Em 7 de julho de 2026, o governo confirmou que estuda um mecanismo automático para vincular o teto do consignado à Selic, reduzindo a necessidade de revisões periódicas por votação do CNPS. Na prática, isso significa que o limite passaria a se ajustar de forma mais direta e frequente conforme o Banco Central altera a taxa básica de juros, em vez de depender de uma decisão colegiada específica a cada reajuste. O ministro da Previdência, Wolney Queiroz, anunciou a intenção de propor também um corte no teto atual, argumentando que a Selic vem caindo — o Banco Central já promoveu três cortes consecutivos de 0,25 ponto percentual, levando a taxa básica a 14,25% ao ano — e que essa queda deveria se refletir no custo do crédito consignado oferecido a quem recebe aposentadoria ou pensão pelo INSS.

Quando isso deve ser decidido

A proposta será apresentada na próxima reunião do CNPS, marcada para 28 de julho de 2026. Segundo o próprio governo, no entanto, a criação da nova fórmula automática ainda está em fase de estudos técnicos, e não há expectativa de que o modelo esteja pronto a tempo dessa reunião específica — a consolidação da mudança é esperada apenas até o fim do ano.
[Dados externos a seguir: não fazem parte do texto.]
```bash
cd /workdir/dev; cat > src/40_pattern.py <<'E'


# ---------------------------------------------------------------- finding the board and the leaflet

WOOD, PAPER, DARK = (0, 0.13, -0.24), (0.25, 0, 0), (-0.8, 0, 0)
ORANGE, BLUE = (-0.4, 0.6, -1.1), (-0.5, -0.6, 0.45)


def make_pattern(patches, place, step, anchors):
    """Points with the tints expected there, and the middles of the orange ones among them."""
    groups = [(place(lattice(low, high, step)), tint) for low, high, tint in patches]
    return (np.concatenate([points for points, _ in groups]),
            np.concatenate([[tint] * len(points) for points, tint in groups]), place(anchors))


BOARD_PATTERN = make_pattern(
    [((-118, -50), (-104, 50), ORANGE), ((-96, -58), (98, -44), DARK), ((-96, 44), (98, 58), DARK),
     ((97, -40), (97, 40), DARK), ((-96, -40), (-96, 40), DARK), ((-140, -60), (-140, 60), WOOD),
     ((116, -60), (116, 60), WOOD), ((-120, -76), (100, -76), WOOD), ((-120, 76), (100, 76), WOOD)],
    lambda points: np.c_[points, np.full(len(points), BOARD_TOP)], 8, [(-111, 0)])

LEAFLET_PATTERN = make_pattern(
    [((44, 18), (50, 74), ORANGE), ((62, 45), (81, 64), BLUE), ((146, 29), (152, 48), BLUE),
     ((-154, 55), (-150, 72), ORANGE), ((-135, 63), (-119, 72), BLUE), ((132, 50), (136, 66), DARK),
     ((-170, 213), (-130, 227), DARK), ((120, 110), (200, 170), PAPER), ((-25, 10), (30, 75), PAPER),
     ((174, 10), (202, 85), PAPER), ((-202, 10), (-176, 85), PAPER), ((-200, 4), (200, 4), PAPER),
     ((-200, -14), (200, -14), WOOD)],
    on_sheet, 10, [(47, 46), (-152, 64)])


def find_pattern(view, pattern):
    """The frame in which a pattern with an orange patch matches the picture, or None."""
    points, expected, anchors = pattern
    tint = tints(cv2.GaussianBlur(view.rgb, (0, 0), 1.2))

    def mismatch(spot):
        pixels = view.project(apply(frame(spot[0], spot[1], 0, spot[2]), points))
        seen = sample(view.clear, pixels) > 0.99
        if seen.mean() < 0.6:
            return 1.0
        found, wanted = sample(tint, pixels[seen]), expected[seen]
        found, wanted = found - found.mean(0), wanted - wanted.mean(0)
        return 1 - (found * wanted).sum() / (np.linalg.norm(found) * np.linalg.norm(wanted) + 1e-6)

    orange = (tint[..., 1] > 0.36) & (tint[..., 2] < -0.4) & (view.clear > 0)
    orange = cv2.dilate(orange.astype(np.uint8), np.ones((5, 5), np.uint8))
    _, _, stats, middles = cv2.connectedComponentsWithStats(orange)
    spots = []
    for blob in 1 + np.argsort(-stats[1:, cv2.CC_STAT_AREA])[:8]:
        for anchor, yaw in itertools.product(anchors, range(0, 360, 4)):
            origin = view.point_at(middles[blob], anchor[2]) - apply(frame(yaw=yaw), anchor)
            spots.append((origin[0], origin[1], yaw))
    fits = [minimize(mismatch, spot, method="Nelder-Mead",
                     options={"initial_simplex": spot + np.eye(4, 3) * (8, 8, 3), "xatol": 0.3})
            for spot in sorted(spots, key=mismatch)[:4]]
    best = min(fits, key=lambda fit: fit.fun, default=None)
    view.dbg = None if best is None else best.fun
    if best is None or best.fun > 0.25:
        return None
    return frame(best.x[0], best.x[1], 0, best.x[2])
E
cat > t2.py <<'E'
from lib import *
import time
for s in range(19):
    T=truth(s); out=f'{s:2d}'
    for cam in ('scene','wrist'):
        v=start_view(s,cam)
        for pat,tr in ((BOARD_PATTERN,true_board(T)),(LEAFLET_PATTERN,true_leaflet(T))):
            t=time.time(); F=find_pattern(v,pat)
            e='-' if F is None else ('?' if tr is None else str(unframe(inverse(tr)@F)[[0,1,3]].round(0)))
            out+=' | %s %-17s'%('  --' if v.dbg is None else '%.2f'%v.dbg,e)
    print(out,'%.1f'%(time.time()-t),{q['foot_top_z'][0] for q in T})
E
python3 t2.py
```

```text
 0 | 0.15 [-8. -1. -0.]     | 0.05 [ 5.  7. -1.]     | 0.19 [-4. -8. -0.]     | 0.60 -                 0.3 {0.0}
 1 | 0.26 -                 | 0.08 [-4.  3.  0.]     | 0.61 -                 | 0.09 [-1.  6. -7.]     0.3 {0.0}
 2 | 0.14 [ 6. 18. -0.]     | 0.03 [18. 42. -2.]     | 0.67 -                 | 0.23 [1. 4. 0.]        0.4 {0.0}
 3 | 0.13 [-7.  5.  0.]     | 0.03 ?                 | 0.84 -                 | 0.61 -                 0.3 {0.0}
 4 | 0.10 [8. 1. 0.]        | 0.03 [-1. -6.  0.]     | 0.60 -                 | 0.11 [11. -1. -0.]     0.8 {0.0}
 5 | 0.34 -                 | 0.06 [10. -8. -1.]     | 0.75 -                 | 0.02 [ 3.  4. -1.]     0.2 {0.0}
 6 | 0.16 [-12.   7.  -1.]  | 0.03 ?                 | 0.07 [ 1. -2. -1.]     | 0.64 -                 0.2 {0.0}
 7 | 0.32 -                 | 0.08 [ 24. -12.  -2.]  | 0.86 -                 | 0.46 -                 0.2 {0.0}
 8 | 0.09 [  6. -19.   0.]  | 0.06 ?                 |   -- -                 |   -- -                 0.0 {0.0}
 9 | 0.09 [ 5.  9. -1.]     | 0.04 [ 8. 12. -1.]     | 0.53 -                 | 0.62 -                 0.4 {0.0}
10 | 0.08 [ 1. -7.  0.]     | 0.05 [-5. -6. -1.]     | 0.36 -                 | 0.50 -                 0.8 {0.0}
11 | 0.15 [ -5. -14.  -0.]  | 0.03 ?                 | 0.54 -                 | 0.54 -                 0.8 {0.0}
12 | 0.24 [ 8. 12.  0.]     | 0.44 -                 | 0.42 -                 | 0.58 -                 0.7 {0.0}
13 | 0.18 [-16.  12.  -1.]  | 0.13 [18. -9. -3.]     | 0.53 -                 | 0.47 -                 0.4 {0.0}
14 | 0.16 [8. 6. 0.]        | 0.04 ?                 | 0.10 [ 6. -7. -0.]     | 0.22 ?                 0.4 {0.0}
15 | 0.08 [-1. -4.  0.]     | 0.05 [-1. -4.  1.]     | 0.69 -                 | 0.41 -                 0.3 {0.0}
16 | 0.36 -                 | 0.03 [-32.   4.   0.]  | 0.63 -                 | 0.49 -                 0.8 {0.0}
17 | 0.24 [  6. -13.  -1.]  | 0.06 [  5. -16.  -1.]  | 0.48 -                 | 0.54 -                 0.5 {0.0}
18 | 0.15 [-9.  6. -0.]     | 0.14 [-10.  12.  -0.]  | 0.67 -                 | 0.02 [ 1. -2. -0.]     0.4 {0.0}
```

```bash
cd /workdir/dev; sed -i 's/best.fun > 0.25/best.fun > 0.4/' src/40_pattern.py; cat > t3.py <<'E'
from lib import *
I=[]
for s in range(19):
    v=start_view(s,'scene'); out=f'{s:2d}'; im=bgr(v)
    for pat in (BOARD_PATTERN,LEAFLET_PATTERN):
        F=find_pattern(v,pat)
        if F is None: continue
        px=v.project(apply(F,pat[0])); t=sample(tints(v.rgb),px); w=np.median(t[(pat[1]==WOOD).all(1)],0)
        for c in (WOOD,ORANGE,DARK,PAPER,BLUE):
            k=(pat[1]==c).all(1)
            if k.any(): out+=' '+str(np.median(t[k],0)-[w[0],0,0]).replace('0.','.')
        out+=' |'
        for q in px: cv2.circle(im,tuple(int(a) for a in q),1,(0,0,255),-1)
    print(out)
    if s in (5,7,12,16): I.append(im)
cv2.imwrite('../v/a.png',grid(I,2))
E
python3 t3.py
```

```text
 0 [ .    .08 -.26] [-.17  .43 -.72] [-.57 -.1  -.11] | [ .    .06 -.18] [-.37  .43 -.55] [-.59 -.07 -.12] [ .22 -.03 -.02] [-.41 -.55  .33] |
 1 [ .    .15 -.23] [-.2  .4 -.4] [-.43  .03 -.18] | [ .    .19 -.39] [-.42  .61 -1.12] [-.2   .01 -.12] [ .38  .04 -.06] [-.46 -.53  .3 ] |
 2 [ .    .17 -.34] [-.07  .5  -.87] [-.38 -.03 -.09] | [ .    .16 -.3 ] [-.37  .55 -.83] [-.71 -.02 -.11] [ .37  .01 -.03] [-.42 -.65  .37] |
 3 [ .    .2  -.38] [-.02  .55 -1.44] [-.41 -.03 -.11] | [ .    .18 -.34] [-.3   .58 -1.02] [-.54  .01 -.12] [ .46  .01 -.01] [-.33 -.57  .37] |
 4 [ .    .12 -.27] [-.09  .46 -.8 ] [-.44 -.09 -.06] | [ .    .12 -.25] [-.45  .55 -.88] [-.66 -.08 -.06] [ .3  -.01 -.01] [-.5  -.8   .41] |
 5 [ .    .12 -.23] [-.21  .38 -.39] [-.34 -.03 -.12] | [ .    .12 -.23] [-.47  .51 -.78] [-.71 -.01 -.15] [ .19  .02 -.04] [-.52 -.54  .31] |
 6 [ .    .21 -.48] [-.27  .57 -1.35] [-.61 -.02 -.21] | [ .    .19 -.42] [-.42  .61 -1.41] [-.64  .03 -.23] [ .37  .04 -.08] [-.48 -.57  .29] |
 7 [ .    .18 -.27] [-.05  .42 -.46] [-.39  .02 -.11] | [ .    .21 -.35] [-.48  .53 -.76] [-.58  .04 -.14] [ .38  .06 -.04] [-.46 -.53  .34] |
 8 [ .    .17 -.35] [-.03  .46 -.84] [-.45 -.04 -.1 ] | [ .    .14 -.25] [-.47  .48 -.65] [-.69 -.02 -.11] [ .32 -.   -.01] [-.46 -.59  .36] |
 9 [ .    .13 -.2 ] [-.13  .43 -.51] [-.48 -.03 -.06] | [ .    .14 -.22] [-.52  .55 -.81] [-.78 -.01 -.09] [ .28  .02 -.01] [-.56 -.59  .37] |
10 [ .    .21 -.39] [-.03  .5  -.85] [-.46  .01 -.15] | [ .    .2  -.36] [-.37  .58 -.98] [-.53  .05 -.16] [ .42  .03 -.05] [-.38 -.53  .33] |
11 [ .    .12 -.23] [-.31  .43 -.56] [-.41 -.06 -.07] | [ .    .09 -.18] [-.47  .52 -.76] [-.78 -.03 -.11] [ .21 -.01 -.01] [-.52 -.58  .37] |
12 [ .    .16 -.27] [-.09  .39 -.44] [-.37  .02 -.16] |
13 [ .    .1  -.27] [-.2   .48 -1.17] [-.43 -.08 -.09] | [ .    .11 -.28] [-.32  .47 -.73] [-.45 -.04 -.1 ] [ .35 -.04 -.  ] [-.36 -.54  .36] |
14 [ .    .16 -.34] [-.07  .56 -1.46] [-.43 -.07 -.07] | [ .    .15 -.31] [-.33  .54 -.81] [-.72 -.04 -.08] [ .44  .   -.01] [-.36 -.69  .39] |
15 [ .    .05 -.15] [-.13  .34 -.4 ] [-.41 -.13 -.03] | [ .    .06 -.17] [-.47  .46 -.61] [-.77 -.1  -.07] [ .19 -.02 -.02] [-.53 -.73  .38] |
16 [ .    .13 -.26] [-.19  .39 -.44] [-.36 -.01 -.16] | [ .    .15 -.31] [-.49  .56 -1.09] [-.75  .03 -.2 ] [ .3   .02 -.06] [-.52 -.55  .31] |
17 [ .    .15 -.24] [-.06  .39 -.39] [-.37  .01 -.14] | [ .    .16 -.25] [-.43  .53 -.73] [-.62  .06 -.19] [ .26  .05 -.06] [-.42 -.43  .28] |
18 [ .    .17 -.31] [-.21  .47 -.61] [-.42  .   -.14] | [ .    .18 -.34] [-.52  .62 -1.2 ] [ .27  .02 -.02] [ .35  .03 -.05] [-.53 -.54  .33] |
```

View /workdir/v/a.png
Ou seja: é possível que a reunião de 28 de julho traga um novo corte pontual no teto atual (dentro do modelo de votação já existente), enquanto a mudança estrutural para uma fórmula automática atrelada à Selic segue em discussão para mais adiante em 2026.

Por que isso importa para quem já tem ou pensa em contratar consignado

  • Quem já tem consignado contratado: contratos em andamento seguem pela taxa acordada no momento da contratação; uma eventual redução do teto tende a valer para novas contratações, não para renegociar automaticamente contratos antigos.
  • Quem pensa em contratar: vale considerar aguardar a definição da reunião de 28 de julho antes de fechar um novo consignado, já que um teto mais baixo tornaria o crédito mais barato para operações contratadas depois da mudança.
  • Contexto mais amplo: essa discussão sobre o teto de juros acontece no mesmo período em que outras regras do consignado do INSS já mudaram em 2026 — biometria facial obrigatória para contratação, proibição de venda por telefone e redução progressiva da margem consignável (hoje em 40% da renda, com queda prevista até 30% em 2031).
Como o tema ainda está em fase de estudo técnico, sem fórmula fechada nem data certa de conclusão, vale acompanhar o resultado da reunião do CNPS de 28 de julho antes de tomar qualquer decisão baseada numa redução de juros que, por ora, é uma proposta em análise — não uma regra já em vigor.